Tuesday, April 19, 2011

Silly, Simple and not Funny

Dear Tata Docomo Brand Manager

You've done it again.

For a campaign that talks about 'Keep it Simple, Silly', you have made two wild decisions:

- You have picked Ranbir Kapoor to do stand up comedy. I don't know your intentions. But if you wanted someone absolutely unconvincing as a stand up comedian - you should have chosen Sunny Deol: A raw, underutilized, stone-faced celebrity attempting to make the audience laugh. Your tagline could have been 'Sunny keeps it Simple, Silly.' I appreciate the Jerry Seinfeld inspired look-tone and humour...but why?

- You have fake laughter in the background in all the ads. Bad jokes and Fake Laughter. A series of Bad jokes and fake laughter. A series of Ads with a series of bad jokes and fake laughter. I can't remember the last time when a humourous commercial used such subtle prompts for the audience.

Vodafone (Hutch back then) did an ad series a while ago with Irfan Khan (watch them here). A peculiar man in a normal environment explaining somewhat complicated but extremely relevant Telecom features with Hutch/Vodafone. That was simple. This is not. It made us smile, occasionally giggle. You've mildly annoyed us.

Like the previous Docomo post, I'll add some Internet Marketing blurb for your brand. I am sure you have a new intern in office to re-do a presentation on 'Web 2.0 strategy for TATA Docomo'. Since Social Media is the new buzzword, I'll use Facebook status updates this time. I read this website is growing and might become a phenomenon in the future. I hear they are planning to make a movie about it too (insert fake laughter).
I'll leave it to your intern to finish up rest of the analysis on this. I guess he is on facebook the whole day, trying to improve your brand's digital presence.

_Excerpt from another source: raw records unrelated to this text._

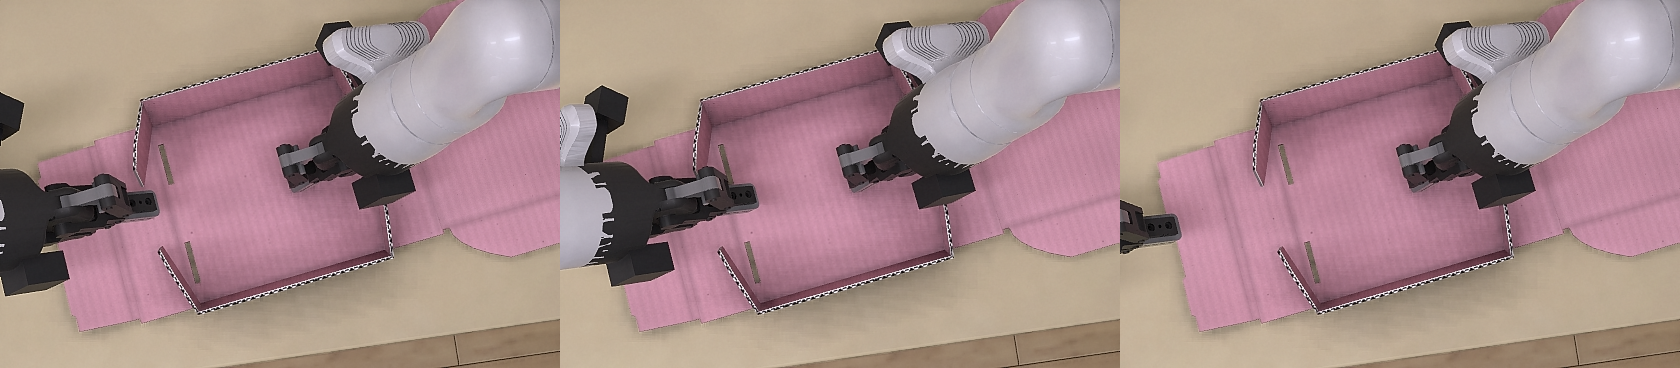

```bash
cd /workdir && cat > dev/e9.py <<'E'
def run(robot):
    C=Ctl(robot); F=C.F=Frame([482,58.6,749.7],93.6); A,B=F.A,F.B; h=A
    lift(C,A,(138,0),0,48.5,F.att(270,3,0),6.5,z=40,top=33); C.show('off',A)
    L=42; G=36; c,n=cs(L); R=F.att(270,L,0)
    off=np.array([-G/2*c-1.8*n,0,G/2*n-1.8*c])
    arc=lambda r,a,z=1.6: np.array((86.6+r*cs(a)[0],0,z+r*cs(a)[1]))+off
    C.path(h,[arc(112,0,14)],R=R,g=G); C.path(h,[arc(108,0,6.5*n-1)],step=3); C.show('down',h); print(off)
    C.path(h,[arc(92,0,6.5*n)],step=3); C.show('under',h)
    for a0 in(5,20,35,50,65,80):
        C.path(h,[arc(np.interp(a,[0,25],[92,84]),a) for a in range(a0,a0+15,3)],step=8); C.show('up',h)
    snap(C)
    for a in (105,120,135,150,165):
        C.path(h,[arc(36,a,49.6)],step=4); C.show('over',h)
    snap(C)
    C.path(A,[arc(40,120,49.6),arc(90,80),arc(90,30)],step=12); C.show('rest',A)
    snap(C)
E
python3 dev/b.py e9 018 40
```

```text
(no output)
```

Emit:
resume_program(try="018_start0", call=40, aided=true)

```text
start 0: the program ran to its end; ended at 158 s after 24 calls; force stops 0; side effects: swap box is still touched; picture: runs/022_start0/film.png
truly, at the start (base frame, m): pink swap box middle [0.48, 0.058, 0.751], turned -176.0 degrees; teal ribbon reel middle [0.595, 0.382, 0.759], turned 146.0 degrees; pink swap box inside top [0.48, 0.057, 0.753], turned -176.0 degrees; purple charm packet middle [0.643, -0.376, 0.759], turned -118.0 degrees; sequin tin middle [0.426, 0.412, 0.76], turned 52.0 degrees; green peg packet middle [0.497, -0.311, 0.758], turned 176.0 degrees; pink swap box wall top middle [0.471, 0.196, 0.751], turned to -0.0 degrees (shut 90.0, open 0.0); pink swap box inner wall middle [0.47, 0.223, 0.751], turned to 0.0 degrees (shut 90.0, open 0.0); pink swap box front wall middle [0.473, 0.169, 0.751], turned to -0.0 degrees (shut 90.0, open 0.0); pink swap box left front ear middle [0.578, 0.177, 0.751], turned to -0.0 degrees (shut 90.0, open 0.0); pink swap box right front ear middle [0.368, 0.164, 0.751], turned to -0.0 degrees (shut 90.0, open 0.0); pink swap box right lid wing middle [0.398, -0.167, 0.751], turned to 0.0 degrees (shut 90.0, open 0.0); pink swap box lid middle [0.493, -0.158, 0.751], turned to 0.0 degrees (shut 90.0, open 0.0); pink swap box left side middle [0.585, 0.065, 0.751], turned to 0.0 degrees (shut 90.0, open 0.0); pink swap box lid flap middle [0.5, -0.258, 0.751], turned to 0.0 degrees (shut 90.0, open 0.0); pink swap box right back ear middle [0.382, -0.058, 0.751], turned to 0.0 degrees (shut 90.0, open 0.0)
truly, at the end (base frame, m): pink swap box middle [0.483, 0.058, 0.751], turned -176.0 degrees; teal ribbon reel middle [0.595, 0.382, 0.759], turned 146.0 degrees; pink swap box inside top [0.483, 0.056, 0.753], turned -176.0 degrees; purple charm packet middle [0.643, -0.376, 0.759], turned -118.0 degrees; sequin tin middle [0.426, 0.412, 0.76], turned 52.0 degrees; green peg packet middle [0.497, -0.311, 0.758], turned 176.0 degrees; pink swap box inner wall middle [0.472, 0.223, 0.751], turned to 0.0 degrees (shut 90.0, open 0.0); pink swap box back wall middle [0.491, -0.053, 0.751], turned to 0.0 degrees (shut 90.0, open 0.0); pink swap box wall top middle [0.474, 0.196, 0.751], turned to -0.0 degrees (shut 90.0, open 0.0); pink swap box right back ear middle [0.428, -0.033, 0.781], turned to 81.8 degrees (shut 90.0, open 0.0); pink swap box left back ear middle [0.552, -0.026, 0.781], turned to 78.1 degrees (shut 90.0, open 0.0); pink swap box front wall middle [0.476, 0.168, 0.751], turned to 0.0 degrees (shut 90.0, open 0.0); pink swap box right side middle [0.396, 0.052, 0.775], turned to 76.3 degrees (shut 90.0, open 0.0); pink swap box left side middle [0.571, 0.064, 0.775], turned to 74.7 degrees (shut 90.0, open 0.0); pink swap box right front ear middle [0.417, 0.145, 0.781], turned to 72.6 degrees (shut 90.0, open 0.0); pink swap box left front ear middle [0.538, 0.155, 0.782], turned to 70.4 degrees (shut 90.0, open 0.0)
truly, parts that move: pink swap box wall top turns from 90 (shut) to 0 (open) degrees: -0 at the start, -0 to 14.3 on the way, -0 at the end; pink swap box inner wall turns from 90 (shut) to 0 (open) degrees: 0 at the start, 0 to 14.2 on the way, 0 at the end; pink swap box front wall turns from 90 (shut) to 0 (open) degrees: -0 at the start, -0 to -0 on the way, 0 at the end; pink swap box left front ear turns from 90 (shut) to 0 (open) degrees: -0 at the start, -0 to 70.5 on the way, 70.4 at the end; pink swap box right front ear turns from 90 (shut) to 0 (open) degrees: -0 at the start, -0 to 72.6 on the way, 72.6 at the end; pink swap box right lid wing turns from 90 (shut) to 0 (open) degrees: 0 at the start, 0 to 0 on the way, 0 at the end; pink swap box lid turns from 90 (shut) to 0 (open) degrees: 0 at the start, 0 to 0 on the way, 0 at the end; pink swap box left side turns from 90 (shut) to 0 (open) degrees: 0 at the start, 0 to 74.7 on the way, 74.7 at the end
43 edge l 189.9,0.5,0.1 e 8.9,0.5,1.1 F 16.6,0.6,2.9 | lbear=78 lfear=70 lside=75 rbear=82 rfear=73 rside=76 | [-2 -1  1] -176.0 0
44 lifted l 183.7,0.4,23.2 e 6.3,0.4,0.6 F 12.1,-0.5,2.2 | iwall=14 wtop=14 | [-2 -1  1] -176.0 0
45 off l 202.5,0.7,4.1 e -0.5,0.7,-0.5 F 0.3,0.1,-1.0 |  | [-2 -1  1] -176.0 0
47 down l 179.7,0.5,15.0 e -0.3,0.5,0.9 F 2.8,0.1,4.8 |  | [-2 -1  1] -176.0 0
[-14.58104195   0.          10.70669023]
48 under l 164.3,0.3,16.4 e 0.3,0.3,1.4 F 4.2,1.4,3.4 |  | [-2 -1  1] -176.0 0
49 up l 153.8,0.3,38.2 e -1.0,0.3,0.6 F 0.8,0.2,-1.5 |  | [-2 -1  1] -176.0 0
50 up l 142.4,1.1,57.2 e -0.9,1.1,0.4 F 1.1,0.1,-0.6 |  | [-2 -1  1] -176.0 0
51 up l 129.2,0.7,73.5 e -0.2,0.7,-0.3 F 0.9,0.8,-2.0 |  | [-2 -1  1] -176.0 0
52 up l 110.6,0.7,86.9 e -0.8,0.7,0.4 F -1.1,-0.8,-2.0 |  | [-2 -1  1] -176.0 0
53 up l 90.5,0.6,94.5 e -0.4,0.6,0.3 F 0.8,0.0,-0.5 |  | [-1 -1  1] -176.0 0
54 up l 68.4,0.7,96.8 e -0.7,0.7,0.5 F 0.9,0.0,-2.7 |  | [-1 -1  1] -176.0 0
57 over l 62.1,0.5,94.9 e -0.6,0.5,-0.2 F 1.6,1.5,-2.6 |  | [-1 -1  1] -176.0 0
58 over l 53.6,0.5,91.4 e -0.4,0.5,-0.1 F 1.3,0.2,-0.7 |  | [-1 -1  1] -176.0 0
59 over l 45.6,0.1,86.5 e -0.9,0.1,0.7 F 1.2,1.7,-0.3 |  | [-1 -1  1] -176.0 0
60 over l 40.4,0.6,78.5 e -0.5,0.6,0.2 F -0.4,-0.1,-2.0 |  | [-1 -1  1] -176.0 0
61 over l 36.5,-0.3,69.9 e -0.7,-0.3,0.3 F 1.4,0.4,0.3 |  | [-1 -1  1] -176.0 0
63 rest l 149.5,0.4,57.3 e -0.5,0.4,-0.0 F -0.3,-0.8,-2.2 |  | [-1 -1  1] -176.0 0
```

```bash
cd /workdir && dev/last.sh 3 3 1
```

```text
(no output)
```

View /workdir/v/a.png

Good luck with your campaign. I am sure your message will reach millions and you'll grow your user base. And when an odd Docomo user calls up your customer service to complain, I am sure you'll have a stale joke or two up your sleeve to calm them down. And of course, fake laughter.

Tuesday, April 05, 2011

Observations on World Cup 2011 - on Everything but Cricket

Continuing with my previous stereotype, which annoyed a lot of people (read it here), there are curious dissimilarities between the way Men and Women approach cricket. Previously, I had branded cricket as the enemy, as the distraction that denies girlfriends and wives their rightful time with their partners. World Cup 2011 however had a different flavour.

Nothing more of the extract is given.